Into YA with Hannah Capin

Today I have Hannah Capin on the blog to talk about her new book, out next Tuesday, called Foul Is Fair. I reviewed it a while back, so if you're looking for a recap or to learn more about the book, you can find that here. I also ask questions about her last book Dead Queen's Club and you can find that review here. Beyond that, enjoy my interview with Hannah! 

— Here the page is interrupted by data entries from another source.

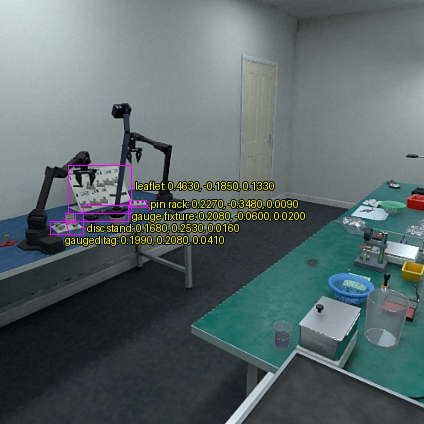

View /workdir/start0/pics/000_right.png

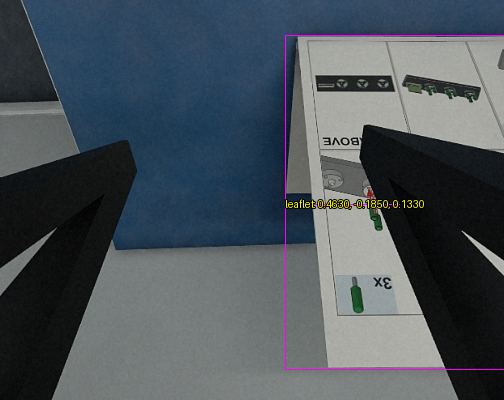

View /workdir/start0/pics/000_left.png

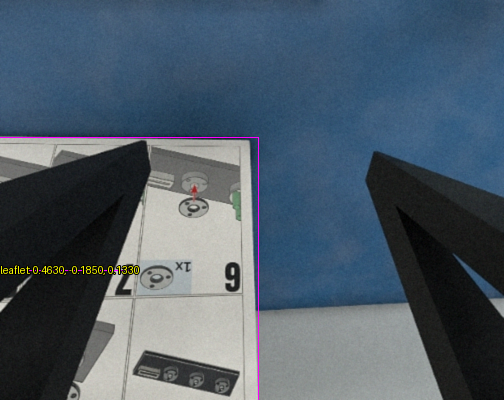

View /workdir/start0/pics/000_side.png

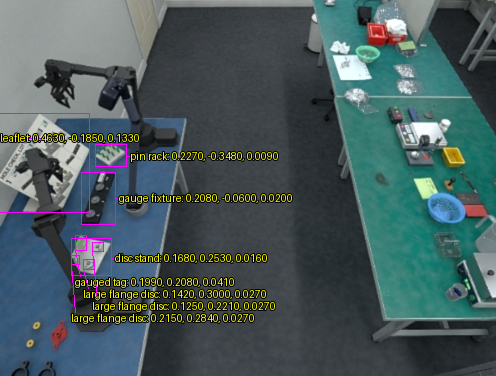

1) Your book has a very interesting tone. Jade's emotional state at the start of the book really comes out in the tone and the way Jade tells her story. Did that voice come to you from the start or was it something you had to cultivate?
The voice is usually the first thing that comes to me when I’m working on a new project, and FOUL IS FAIR was no exception! The very first bit I wrote wasn’t an outline or a character sketch: it was a scene, written in full, and it started with the line “Sweet sixteen is when the claws come out.” That’s still the first line of the book, and in fact the entire first chapter is almost unchanged from the scene I wrote late one evening in a coffee shop.
2) Both of your books revolve around murder, but they always have a twist and a deep layer of revenge with them. Would you ever consider writing a more straightforward murder mystery or thriller, or are these elements just things that sneak into the other story ideas you have?
Never say never! I plan to write for the rest of my life, and I won’t limit myself to any genre. But revenge is a theme I love to explore—especially through other themes like sisterhood, power dynamics, and what it means to be a teenage girl.

3) I did want to ask you a question about Dead Queen's Club because I'm still obsessed with the idea of a modernized, high school King Henry VIII historical retelling. Where did that idea stem from? Were you a major European history fan or just intrigued by the story? Was it difficult to balance using pieces from the source material and taking your own liberties since your story is so distant from the history? Was it easier or more difficult to head into Foul Is Fair with a completely original story? 
I’ve been obsessed with the six wives, and especially Katheryn Howard, since I read a novel about Elizabeth I when I was in middle school. As an adult, having read a lot more about the Tudor era—from highly fictionalized books to dense biographies—my love for Katheryn Howard continued, and I found myself wanting to change the narrative about her. The rest of the wives have been more or less rehabilitated in the eyes of both academia and pop culture, but Katheryn Howard still gets written off as having “had it coming”—there’s a well-respected biographer who refers to her as “empty-headed” and a “wanton floozy.” She was a teenage girl flung into a situation in which she was doomed from the start, and every contemporary source suggests she took her role as queen very seriously and was also just a delightful, generous, earnest person. I set out writing THE DEAD QUEENS CLUB to challenge the narrative on Katheryn Howard and to deconstruct the cultural norms that allow us to keep slut-shaming and victim-blaming a teenage girl who was murdered 500 years ago.
In terms of balancing history and taking liberties, it was sometimes challenging since I didn’t want to leave anything out—but it was fun figuring out how to translate one world into another, and how to sneak nods to historical detail into the book without disrupting the narrative for readers who weren’t as familiar with the era. (For example, I fit all six queens’ mottos, as well as Henry VIII’s motto, into the text!)
Every book is different, and FOUL IS FAIR was definitely more straightforward from a plotting perspective. It’s also a much shorter book: it’s just under 80,000 words, while THE DEAD QUEENS CLUB is nearly 100,000—quite long for a YA contemporary.